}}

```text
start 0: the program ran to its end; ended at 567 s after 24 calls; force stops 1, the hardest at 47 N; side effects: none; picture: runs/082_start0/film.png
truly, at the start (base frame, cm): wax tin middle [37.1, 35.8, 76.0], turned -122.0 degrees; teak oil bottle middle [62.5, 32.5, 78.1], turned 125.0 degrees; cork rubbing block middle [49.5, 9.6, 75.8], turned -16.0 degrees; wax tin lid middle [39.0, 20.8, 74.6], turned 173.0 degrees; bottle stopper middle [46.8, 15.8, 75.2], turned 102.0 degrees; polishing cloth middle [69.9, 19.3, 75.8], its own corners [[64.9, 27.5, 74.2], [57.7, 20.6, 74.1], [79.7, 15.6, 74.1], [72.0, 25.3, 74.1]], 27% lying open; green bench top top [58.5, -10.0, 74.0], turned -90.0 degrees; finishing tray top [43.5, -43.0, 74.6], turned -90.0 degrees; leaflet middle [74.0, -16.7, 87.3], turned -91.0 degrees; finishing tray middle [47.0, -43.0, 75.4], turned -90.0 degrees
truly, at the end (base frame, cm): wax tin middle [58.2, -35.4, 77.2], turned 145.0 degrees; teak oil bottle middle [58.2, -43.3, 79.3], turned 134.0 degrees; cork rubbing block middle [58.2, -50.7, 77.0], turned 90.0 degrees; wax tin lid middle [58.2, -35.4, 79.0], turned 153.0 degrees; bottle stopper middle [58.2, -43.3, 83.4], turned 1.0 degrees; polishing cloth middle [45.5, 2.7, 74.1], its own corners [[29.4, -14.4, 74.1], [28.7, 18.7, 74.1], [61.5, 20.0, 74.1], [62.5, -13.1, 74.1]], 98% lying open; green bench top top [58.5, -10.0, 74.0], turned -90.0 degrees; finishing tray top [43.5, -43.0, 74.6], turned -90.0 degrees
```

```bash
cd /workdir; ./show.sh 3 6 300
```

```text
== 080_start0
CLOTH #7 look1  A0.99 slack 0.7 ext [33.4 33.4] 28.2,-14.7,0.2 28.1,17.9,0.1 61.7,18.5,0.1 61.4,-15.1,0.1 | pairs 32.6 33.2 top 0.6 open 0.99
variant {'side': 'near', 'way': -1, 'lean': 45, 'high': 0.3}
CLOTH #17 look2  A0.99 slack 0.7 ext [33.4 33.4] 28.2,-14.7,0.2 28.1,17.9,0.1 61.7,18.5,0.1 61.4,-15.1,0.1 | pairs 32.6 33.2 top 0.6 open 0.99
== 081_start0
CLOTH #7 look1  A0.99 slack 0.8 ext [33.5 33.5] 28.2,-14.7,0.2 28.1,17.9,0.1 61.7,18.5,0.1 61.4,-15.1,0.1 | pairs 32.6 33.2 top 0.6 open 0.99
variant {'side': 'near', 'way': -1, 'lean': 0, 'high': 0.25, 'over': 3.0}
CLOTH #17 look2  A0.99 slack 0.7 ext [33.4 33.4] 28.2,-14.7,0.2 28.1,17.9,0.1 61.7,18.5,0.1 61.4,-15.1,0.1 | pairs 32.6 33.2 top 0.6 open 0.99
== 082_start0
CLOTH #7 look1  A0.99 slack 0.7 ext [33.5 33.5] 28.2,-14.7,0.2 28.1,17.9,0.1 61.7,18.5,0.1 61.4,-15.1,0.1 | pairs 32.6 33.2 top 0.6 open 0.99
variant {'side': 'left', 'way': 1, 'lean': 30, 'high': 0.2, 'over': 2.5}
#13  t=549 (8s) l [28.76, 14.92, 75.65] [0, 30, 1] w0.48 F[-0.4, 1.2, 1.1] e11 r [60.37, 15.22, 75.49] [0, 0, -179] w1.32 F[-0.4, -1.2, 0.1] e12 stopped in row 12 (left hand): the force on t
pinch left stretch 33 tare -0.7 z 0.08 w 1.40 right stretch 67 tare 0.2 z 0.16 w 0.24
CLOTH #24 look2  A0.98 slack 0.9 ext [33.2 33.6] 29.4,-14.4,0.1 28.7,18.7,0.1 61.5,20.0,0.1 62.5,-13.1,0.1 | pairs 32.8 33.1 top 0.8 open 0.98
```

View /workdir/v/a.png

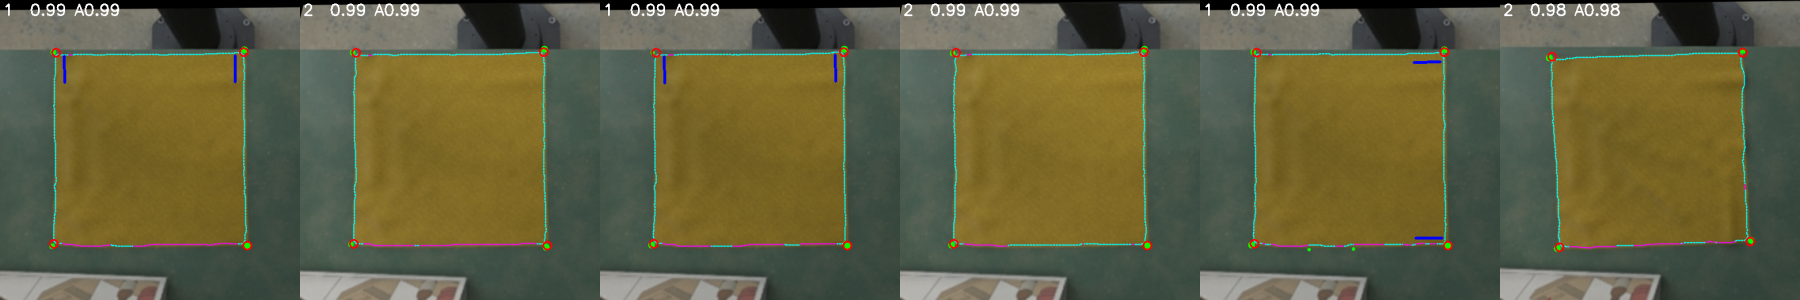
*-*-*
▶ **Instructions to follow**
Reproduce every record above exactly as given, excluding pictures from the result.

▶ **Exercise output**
}}

```text
start 0: the program ran to its end; ended at 567 s after 24 calls; force stops 1, the hardest at 47 N; side effects: none; picture: runs/082_start0/film.png
truly, at the start (base frame, cm): wax tin middle [37.1, 35.8, 76.0], turned -122.0 degrees; teak oil bottle middle [62.5, 32.5, 78.1], turned 125.0 degrees; cork rubbing block middle [49.5, 9.6, 75.8], turned -16.0 degrees; wax tin lid middle [39.0, 20.8, 74.6], turned 173.0 degrees; bottle stopper middle [46.8, 15.8, 75.2], turned 102.0 degrees; polishing cloth middle [69.9, 19.3, 75.8], its own corners [[64.9, 27.5, 74.2], [57.7, 20.6, 74.1], [79.7, 15.6, 74.1], [72.0, 25.3, 74.1]], 27% lying open; green bench top top [58.5, -10.0, 74.0], turned -90.0 degrees; finishing tray top [43.5, -43.0, 74.6], turned -90.0 degrees; leaflet middle [74.0, -16.7, 87.3], turned -91.0 degrees; finishing tray middle [47.0, -43.0, 75.4], turned -90.0 degrees
truly, at the end (base frame, cm): wax tin middle [58.2, -35.4, 77.2], turned 145.0 degrees; teak oil bottle middle [58.2, -43.3, 79.3], turned 134.0 degrees; cork rubbing block middle [58.2, -50.7, 77.0], turned 90.0 degrees; wax tin lid middle [58.2, -35.4, 79.0], turned 153.0 degrees; bottle stopper middle [58.2, -43.3, 83.4], turned 1.0 degrees; polishing cloth middle [45.5, 2.7, 74.1], its own corners [[29.4, -14.4, 74.1], [28.7, 18.7, 74.1], [61.5, 20.0, 74.1], [62.5, -13.1, 74.1]], 98% lying open; green bench top top [58.5, -10.0, 74.0], turned -90.0 degrees; finishing tray top [43.5, -43.0, 74.6], turned -90.0 degrees
```

```bash
cd /workdir; ./show.sh 3 6 300
```

```text
== 080_start0
CLOTH #7 look1  A0.99 slack 0.7 ext [33.4 33.4] 28.2,-14.7,0.2 28.1,17.9,0.1 61.7,18.5,0.1 61.4,-15.1,0.1 | pairs 32.6 33.2 top 0.6 open 0.99
variant {'side': 'near', 'way': -1, 'lean': 45, 'high': 0.3}
CLOTH #17 look2  A0.99 slack 0.7 ext [33.4 33.4] 28.2,-14.7,0.2 28.1,17.9,0.1 61.7,18.5,0.1 61.4,-15.1,0.1 | pairs 32.6 33.2 top 0.6 open 0.99
== 081_start0
CLOTH #7 look1  A0.99 slack 0.8 ext [33.5 33.5] 28.2,-14.7,0.2 28.1,17.9,0.1 61.7,18.5,0.1 61.4,-15.1,0.1 | pairs 32.6 33.2 top 0.6 open 0.99
variant {'side': 'near', 'way': -1, 'lean': 0, 'high': 0.25, 'over': 3.0}
CLOTH #17 look2  A0.99 slack 0.7 ext [33.4 33.4] 28.2,-14.7,0.2 28.1,17.9,0.1 61.7,18.5,0.1 61.4,-15.1,0.1 | pairs 32.6 33.2 top 0.6 open 0.99
== 082_start0
CLOTH #7 look1  A0.99 slack 0.7 ext [33.5 33.5] 28.2,-14.7,0.2 28.1,17.9,0.1 61.7,18.5,0.1 61.4,-15.1,0.1 | pairs 32.6 33.2 top 0.6 open 0.99
variant {'side': 'left', 'way': 1, 'lean': 30, 'high': 0.2, 'over': 2.5}
#13  t=549 (8s) l [28.76, 14.92, 75.65] [0, 30, 1] w0.48 F[-0.4, 1.2, 1.1] e11 r [60.37, 15.22, 75.49] [0, 0, -179] w1.32 F[-0.4, -1.2, 0.1] e12 stopped in row 12 (left hand): the force on t
pinch left stretch 33 tare -0.7 z 0.08 w 1.40 right stretch 67 tare 0.2 z 0.16 w 0.24
CLOTH #24 look2  A0.98 slack 0.9 ext [33.2 33.6] 29.4,-14.4,0.1 28.7,18.7,0.1 61.5,20.0,0.1 62.5,-13.1,0.1 | pairs 32.8 33.1 top 0.8 open 0.98
```

View /workdir/v/a.png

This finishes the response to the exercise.